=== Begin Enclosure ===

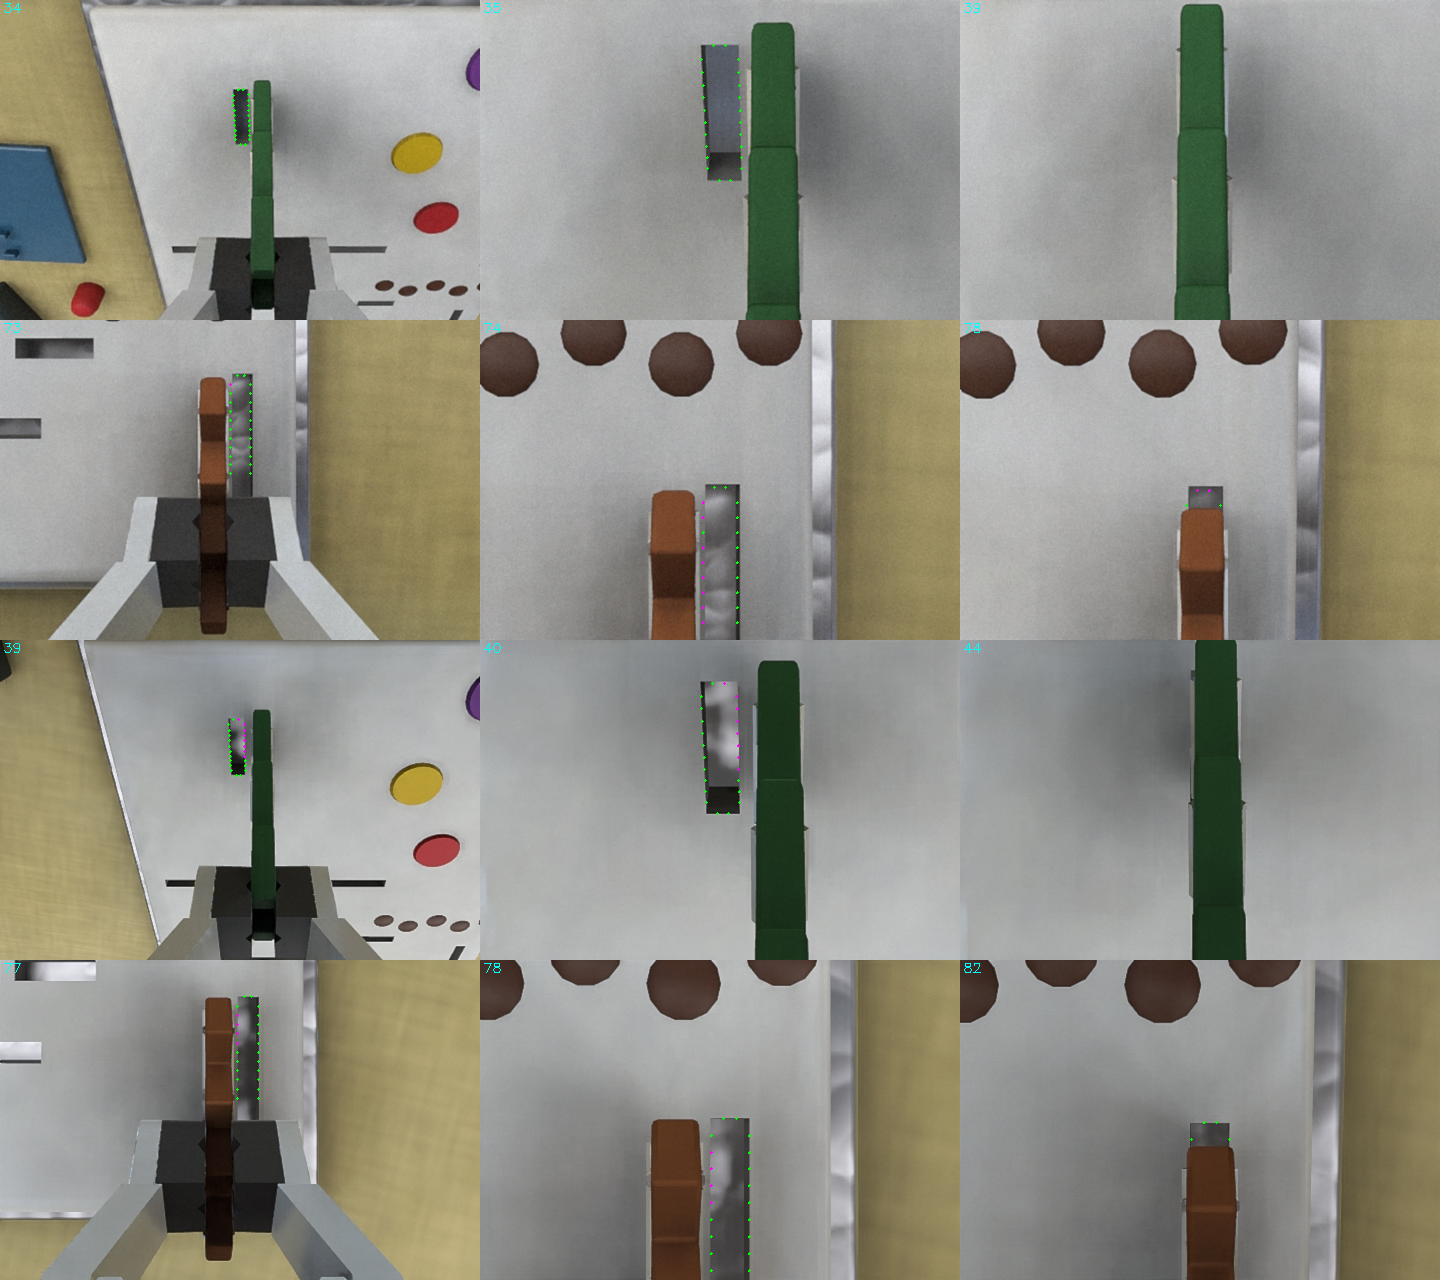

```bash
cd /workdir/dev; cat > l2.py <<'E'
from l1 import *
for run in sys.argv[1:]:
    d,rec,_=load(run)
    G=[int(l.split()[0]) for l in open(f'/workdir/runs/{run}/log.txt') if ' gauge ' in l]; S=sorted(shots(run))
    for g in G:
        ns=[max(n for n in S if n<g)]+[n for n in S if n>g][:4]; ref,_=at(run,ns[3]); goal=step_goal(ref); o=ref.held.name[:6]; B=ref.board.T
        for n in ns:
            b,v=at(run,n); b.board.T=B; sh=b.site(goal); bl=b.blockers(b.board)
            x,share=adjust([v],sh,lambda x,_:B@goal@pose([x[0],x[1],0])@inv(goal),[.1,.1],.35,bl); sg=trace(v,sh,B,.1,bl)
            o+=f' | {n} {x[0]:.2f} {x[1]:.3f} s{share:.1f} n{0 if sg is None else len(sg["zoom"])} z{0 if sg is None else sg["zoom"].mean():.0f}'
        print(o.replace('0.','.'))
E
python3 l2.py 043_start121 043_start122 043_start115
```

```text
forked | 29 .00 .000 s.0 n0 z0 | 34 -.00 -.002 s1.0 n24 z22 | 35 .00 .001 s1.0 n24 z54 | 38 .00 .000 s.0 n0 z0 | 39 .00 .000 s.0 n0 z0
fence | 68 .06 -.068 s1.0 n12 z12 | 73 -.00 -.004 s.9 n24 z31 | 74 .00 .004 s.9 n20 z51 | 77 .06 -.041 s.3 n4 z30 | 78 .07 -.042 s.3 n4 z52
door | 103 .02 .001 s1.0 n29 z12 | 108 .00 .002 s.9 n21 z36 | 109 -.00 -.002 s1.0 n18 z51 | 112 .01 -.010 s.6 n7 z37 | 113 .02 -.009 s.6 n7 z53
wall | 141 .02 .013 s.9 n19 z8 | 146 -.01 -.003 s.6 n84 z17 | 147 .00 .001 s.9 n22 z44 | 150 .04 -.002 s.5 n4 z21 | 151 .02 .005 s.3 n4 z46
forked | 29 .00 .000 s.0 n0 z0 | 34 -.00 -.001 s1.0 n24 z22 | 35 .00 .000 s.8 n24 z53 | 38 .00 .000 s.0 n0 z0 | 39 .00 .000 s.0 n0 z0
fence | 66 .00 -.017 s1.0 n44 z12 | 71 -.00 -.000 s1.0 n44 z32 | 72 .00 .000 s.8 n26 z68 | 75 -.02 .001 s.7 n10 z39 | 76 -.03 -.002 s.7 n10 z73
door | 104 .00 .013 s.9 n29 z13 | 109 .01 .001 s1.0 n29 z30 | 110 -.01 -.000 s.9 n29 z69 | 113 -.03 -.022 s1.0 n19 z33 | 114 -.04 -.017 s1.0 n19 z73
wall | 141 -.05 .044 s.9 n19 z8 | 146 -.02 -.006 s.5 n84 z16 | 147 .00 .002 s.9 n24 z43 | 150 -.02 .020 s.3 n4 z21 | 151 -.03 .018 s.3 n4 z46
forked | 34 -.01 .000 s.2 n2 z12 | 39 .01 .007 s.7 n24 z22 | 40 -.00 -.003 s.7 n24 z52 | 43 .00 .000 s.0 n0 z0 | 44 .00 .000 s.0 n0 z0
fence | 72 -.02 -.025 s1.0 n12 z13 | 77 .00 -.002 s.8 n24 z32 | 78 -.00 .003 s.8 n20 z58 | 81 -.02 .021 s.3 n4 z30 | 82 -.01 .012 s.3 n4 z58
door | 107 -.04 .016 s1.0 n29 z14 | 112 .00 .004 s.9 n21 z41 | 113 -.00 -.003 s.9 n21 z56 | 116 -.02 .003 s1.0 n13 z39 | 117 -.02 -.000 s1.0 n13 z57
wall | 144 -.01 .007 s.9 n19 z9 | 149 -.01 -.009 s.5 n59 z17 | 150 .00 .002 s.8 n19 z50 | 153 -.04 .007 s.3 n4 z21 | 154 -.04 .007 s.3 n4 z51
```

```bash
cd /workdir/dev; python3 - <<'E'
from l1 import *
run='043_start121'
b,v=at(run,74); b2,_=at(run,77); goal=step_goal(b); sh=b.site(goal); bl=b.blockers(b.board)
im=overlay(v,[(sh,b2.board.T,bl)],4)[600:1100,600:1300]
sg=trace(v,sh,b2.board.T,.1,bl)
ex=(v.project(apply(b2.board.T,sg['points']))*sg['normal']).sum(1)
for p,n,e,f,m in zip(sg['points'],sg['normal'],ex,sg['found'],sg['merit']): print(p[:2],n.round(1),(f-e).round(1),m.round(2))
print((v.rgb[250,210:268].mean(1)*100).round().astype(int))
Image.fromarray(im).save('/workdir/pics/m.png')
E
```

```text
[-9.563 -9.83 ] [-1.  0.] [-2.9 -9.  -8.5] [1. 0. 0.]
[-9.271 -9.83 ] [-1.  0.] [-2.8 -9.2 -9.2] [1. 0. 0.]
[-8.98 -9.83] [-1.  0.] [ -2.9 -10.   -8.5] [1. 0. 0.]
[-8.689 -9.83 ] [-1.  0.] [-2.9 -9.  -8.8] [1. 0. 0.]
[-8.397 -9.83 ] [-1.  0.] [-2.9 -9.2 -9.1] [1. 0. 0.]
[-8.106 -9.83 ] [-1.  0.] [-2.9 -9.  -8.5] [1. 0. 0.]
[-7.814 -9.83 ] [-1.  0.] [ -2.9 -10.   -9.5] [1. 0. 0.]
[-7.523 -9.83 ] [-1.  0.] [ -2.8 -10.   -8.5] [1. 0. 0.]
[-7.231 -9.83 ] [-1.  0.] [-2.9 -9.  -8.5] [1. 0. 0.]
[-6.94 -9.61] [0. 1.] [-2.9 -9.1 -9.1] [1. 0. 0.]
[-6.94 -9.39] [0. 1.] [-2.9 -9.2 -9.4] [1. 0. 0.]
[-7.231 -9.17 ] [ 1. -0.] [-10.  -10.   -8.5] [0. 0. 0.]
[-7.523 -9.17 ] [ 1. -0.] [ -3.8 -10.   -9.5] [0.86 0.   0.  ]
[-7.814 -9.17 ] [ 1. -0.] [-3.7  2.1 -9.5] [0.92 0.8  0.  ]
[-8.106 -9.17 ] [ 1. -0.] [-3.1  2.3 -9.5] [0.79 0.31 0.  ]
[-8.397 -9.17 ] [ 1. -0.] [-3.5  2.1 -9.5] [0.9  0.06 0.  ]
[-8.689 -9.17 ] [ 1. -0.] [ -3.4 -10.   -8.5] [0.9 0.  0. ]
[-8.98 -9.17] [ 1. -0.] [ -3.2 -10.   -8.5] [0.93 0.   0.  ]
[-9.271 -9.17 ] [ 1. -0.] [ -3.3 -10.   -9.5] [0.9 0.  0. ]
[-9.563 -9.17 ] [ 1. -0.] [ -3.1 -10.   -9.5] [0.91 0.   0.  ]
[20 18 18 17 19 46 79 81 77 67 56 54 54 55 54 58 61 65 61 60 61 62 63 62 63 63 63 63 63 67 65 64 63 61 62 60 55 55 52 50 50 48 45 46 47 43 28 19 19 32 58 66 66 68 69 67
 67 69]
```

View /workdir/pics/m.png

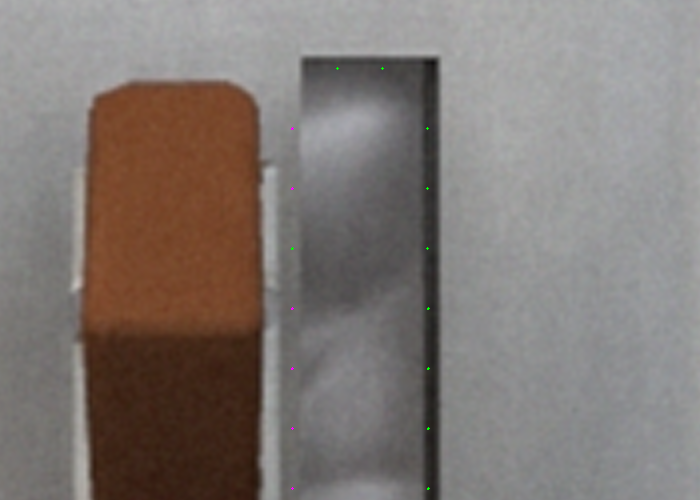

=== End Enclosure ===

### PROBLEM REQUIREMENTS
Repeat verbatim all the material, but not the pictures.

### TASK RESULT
```bash
cd /workdir/dev; cat > l2.py <<'E'
from l1 import *
for run in sys.argv[1:]:
    d,rec,_=load(run)
    G=[int(l.split()[0]) for l in open(f'/workdir/runs/{run}/log.txt') if ' gauge ' in l]; S=sorted(shots(run))
    for g in G:
        ns=[max(n for n in S if n<g)]+[n for n in S if n>g][:4]; ref,_=at(run,ns[3]); goal=step_goal(ref); o=ref.held.name[:6]; B=ref.board.T
        for n in ns:
            b,v=at(run,n); b.board.T=B; sh=b.site(goal); bl=b.blockers(b.board)
            x,share=adjust([v],sh,lambda x,_:B@goal@pose([x[0],x[1],0])@inv(goal),[.1,.1],.35,bl); sg=trace(v,sh,B,.1,bl)
            o+=f' | {n} {x[0]:.2f} {x[1]:.3f} s{share:.1f} n{0 if sg is None else len(sg["zoom"])} z{0 if sg is None else sg["zoom"].mean():.0f}'
        print(o.replace('0.','.'))
E
python3 l2.py 043_start121 043_start122 043_start115
```

```text
forked | 29 .00 .000 s.0 n0 z0 | 34 -.00 -.002 s1.0 n24 z22 | 35 .00 .001 s1.0 n24 z54 | 38 .00 .000 s.0 n0 z0 | 39 .00 .000 s.0 n0 z0
fence | 68 .06 -.068 s1.0 n12 z12 | 73 -.00 -.004 s.9 n24 z31 | 74 .00 .004 s.9 n20 z51 | 77 .06 -.041 s.3 n4 z30 | 78 .07 -.042 s.3 n4 z52
door | 103 .02 .001 s1.0 n29 z12 | 108 .00 .002 s.9 n21 z36 | 109 -.00 -.002 s1.0 n18 z51 | 112 .01 -.010 s.6 n7 z37 | 113 .02 -.009 s.6 n7 z53
wall | 141 .02 .013 s.9 n19 z8 | 146 -.01 -.003 s.6 n84 z17 | 147 .00 .001 s.9 n22 z44 | 150 .04 -.002 s.5 n4 z21 | 151 .02 .005 s.3 n4 z46
forked | 29 .00 .000 s.0 n0 z0 | 34 -.00 -.001 s1.0 n24 z22 | 35 .00 .000 s.8 n24 z53 | 38 .00 .000 s.0 n0 z0 | 39 .00 .000 s.0 n0 z0
fence | 66 .00 -.017 s1.0 n44 z12 | 71 -.00 -.000 s1.0 n44 z32 | 72 .00 .000 s.8 n26 z68 | 75 -.02 .001 s.7 n10 z39 | 76 -.03 -.002 s.7 n10 z73
door | 104 .00 .013 s.9 n29 z13 | 109 .01 .001 s1.0 n29 z30 | 110 -.01 -.000 s.9 n29 z69 | 113 -.03 -.022 s1.0 n19 z33 | 114 -.04 -.017 s1.0 n19 z73
wall | 141 -.05 .044 s.9 n19 z8 | 146 -.02 -.006 s.5 n84 z16 | 147 .00 .002 s.9 n24 z43 | 150 -.02 .020 s.3 n4 z21 | 151 -.03 .018 s.3 n4 z46
forked | 34 -.01 .000 s.2 n2 z12 | 39 .01 .007 s.7 n24 z22 | 40 -.00 -.003 s.7 n24 z52 | 43 .00 .000 s.0 n0 z0 | 44 .00 .000 s.0 n0 z0
fence | 72 -.02 -.025 s1.0 n12 z13 | 77 .00 -.002 s.8 n24 z32 | 78 -.00 .003 s.8 n20 z58 | 81 -.02 .021 s.3 n4 z30 | 82 -.01 .012 s.3 n4 z58
door | 107 -.04 .016 s1.0 n29 z14 | 112 .00 .004 s.9 n21 z41 | 113 -.00 -.003 s.9 n21 z56 | 116 -.02 .003 s1.0 n13 z39 | 117 -.02 -.000 s1.0 n13 z57
wall | 144 -.01 .007 s.9 n19 z9 | 149 -.01 -.009 s.5 n59 z17 | 150 .00 .002 s.8 n19 z50 | 153 -.04 .007 s.3 n4 z21 | 154 -.04 .007 s.3 n4 z51
```

```bash
cd /workdir/dev; python3 - <<'E'
from l1 import *
run='043_start121'
b,v=at(run,74); b2,_=at(run,77); goal=step_goal(b); sh=b.site(goal); bl=b.blockers(b.board)
im=overlay(v,[(sh,b2.board.T,bl)],4)[600:1100,600:1300]
sg=trace(v,sh,b2.board.T,.1,bl)
ex=(v.project(apply(b2.board.T,sg['points']))*sg['normal']).sum(1)
for p,n,e,f,m in zip(sg['points'],sg['normal'],ex,sg['found'],sg['merit']): print(p[:2],n.round(1),(f-e).round(1),m.round(2))
print((v.rgb[250,210:268].mean(1)*100).round().astype(int))
Image.fromarray(im).save('/workdir/pics/m.png')
E
```

```text
[-9.563 -9.83 ] [-1.  0.] [-2.9 -9.  -8.5] [1. 0. 0.]
[-9.271 -9.83 ] [-1.  0.] [-2.8 -9.2 -9.2] [1. 0. 0.]
[-8.98 -9.83] [-1.  0.] [ -2.9 -10.   -8.5] [1. 0. 0.]
[-8.689 -9.83 ] [-1.  0.] [-2.9 -9.  -8.8] [1. 0. 0.]
[-8.397 -9.83 ] [-1.  0.] [-2.9 -9.2 -9.1] [1. 0. 0.]
[-8.106 -9.83 ] [-1.  0.] [-2.9 -9.  -8.5] [1. 0. 0.]
[-7.814 -9.83 ] [-1.  0.] [ -2.9 -10.   -9.5] [1. 0. 0.]
[-7.523 -9.83 ] [-1.  0.] [ -2.8 -10.   -8.5] [1. 0. 0.]
[-7.231 -9.83 ] [-1.  0.] [-2.9 -9.  -8.5] [1. 0. 0.]
[-6.94 -9.61] [0. 1.] [-2.9 -9.1 -9.1] [1. 0. 0.]
[-6.94 -9.39] [0. 1.] [-2.9 -9.2 -9.4] [1. 0. 0.]
[-7.231 -9.17 ] [ 1. -0.] [-10.  -10.   -8.5] [0. 0. 0.]
[-7.523 -9.17 ] [ 1. -0.] [ -3.8 -10.   -9.5] [0.86 0.   0.  ]
[-7.814 -9.17 ] [ 1. -0.] [-3.7  2.1 -9.5] [0.92 0.8  0.  ]
[-8.106 -9.17 ] [ 1. -0.] [-3.1  2.3 -9.5] [0.79 0.31 0.  ]
[-8.397 -9.17 ] [ 1. -0.] [-3.5  2.1 -9.5] [0.9  0.06 0.  ]
[-8.689 -9.17 ] [ 1. -0.] [ -3.4 -10.   -8.5] [0.9 0.  0. ]
[-8.98 -9.17] [ 1. -0.] [ -3.2 -10.   -8.5] [0.93 0.   0.  ]
[-9.271 -9.17 ] [ 1. -0.] [ -3.3 -10.   -9.5] [0.9 0.  0. ]
[-9.563 -9.17 ] [ 1. -0.] [ -3.1 -10.   -9.5] [0.91 0.   0.  ]
[20 18 18 17 19 46 79 81 77 67 56 54 54 55 54 58 61 65 61 60 61 62 63 62 63 63 63 63 63 67 65 64 63 61 62 60 55 55 52 50 50 48 45 46 47 43 28 19 19 32 58 66 66 68 69 67
 67 69]
```

View /workdir/pics/m.png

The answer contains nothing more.